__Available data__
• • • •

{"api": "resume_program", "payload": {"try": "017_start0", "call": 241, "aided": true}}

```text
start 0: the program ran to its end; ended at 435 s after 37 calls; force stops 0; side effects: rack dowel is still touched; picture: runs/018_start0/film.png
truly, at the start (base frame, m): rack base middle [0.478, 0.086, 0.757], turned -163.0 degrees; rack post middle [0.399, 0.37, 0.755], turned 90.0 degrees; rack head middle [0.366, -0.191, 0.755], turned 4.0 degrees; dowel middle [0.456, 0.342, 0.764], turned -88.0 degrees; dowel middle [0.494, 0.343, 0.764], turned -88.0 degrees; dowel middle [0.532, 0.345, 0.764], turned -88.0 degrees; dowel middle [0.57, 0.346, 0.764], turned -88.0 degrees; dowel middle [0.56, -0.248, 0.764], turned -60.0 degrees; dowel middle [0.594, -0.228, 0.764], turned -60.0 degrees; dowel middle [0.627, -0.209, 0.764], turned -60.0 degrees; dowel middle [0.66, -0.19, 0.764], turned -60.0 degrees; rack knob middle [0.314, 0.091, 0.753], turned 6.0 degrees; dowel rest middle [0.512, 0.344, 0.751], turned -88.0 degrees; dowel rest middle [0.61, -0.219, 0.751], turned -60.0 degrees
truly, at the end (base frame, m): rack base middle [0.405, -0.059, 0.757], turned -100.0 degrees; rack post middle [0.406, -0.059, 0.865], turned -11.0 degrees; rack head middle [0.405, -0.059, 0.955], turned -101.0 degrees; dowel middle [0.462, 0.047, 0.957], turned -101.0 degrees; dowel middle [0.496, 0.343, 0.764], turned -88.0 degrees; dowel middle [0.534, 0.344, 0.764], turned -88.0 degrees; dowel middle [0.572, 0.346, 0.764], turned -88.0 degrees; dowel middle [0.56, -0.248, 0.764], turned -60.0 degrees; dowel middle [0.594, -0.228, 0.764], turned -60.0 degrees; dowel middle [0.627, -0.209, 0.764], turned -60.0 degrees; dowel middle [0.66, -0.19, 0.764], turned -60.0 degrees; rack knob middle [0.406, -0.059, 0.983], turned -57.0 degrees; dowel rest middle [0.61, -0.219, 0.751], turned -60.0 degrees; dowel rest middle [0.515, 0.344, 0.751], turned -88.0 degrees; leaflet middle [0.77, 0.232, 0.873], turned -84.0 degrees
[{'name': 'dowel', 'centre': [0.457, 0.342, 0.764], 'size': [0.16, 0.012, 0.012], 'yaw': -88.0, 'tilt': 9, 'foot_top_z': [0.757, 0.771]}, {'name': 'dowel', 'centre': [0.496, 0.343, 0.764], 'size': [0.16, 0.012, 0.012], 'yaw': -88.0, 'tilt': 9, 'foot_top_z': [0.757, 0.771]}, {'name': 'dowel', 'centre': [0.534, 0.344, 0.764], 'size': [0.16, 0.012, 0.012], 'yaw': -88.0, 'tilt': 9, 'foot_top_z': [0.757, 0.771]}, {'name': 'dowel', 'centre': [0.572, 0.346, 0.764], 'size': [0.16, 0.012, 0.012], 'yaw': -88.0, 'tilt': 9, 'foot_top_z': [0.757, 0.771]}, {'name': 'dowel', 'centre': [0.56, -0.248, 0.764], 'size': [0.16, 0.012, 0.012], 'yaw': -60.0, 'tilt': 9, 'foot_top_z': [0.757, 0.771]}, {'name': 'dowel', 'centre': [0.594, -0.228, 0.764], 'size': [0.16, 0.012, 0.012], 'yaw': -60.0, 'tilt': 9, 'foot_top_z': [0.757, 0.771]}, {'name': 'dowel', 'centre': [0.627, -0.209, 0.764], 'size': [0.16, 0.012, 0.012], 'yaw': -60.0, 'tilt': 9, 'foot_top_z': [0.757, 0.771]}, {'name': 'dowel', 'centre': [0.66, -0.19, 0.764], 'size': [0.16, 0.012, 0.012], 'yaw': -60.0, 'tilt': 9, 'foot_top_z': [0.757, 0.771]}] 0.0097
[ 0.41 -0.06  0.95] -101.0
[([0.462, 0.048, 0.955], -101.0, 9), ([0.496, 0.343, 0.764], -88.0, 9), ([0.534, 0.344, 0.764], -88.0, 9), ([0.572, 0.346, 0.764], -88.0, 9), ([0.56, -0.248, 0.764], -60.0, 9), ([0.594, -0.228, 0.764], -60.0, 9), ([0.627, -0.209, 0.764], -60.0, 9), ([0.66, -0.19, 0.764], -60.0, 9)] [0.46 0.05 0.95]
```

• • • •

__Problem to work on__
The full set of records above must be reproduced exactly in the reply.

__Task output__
{"api": "resume_program", "payload": {"try": "017_start0", "call": 241, "aided": true}}

```text
start 0: the program ran to its end; ended at 435 s after 37 calls; force stops 0; side effects: rack dowel is still touched; picture: runs/018_start0/film.png
truly, at the start (base frame, m): rack base middle [0.478, 0.086, 0.757], turned -163.0 degrees; rack post middle [0.399, 0.37, 0.755], turned 90.0 degrees; rack head middle [0.366, -0.191, 0.755], turned 4.0 degrees; dowel middle [0.456, 0.342, 0.764], turned -88.0 degrees; dowel middle [0.494, 0.343, 0.764], turned -88.0 degrees; dowel middle [0.532, 0.345, 0.764], turned -88.0 degrees; dowel middle [0.57, 0.346, 0.764], turned -88.0 degrees; dowel middle [0.56, -0.248, 0.764], turned -60.0 degrees; dowel middle [0.594, -0.228, 0.764], turned -60.0 degrees; dowel middle [0.627, -0.209, 0.764], turned -60.0 degrees; dowel middle [0.66, -0.19, 0.764], turned -60.0 degrees; rack knob middle [0.314, 0.091, 0.753], turned 6.0 degrees; dowel rest middle [0.512, 0.344, 0.751], turned -88.0 degrees; dowel rest middle [0.61, -0.219, 0.751], turned -60.0 degrees
truly, at the end (base frame, m): rack base middle [0.405, -0.059, 0.757], turned -100.0 degrees; rack post middle [0.406, -0.059, 0.865], turned -11.0 degrees; rack head middle [0.405, -0.059, 0.955], turned -101.0 degrees; dowel middle [0.462, 0.047, 0.957], turned -101.0 degrees; dowel middle [0.496, 0.343, 0.764], turned -88.0 degrees; dowel middle [0.534, 0.344, 0.764], turned -88.0 degrees; dowel middle [0.572, 0.346, 0.764], turned -88.0 degrees; dowel middle [0.56, -0.248, 0.764], turned -60.0 degrees; dowel middle [0.594, -0.228, 0.764], turned -60.0 degrees; dowel middle [0.627, -0.209, 0.764], turned -60.0 degrees; dowel middle [0.66, -0.19, 0.764], turned -60.0 degrees; rack knob middle [0.406, -0.059, 0.983], turned -57.0 degrees; dowel rest middle [0.61, -0.219, 0.751], turned -60.0 degrees; dowel rest middle [0.515, 0.344, 0.751], turned -88.0 degrees; leaflet middle [0.77, 0.232, 0.873], turned -84.0 degrees
[{'name': 'dowel', 'centre': [0.457, 0.342, 0.764], 'size': [0.16, 0.012, 0.012], 'yaw': -88.0, 'tilt': 9, 'foot_top_z': [0.757, 0.771]}, {'name': 'dowel', 'centre': [0.496, 0.343, 0.764], 'size': [0.16, 0.012, 0.012], 'yaw': -88.0, 'tilt': 9, 'foot_top_z': [0.757, 0.771]}, {'name': 'dowel', 'centre': [0.534, 0.344, 0.764], 'size': [0.16, 0.012, 0.012], 'yaw': -88.0, 'tilt': 9, 'foot_top_z': [0.757, 0.771]}, {'name': 'dowel', 'centre': [0.572, 0.346, 0.764], 'size': [0.16, 0.012, 0.012], 'yaw': -88.0, 'tilt': 9, 'foot_top_z': [0.757, 0.771]}, {'name': 'dowel', 'centre': [0.56, -0.248, 0.764], 'size': [0.16, 0.012, 0.012], 'yaw': -60.0, 'tilt': 9, 'foot_top_z': [0.757, 0.771]}, {'name': 'dowel', 'centre': [0.594, -0.228, 0.764], 'size': [0.16, 0.012, 0.012], 'yaw': -60.0, 'tilt': 9, 'foot_top_z': [0.757, 0.771]}, {'name': 'dowel', 'centre': [0.627, -0.209, 0.764], 'size': [0.16, 0.012, 0.012], 'yaw': -60.0, 'tilt': 9, 'foot_top_z': [0.757, 0.771]}, {'name': 'dowel', 'centre': [0.66, -0.19, 0.764], 'size': [0.16, 0.012, 0.012], 'yaw': -60.0, 'tilt': 9, 'foot_top_z': [0.757, 0.771]}] 0.0097
[ 0.41 -0.06  0.95] -101.0
[([0.462, 0.048, 0.955], -101.0, 9), ([0.496, 0.343, 0.764], -88.0, 9), ([0.534, 0.344, 0.764], -88.0, 9), ([0.572, 0.346, 0.764], -88.0, 9), ([0.56, -0.248, 0.764], -60.0, 9), ([0.594, -0.228, 0.764], -60.0, 9), ([0.627, -0.209, 0.764], -60.0, 9), ([0.66, -0.19, 0.764], -60.0, 9)] [0.46 0.05 0.95]
```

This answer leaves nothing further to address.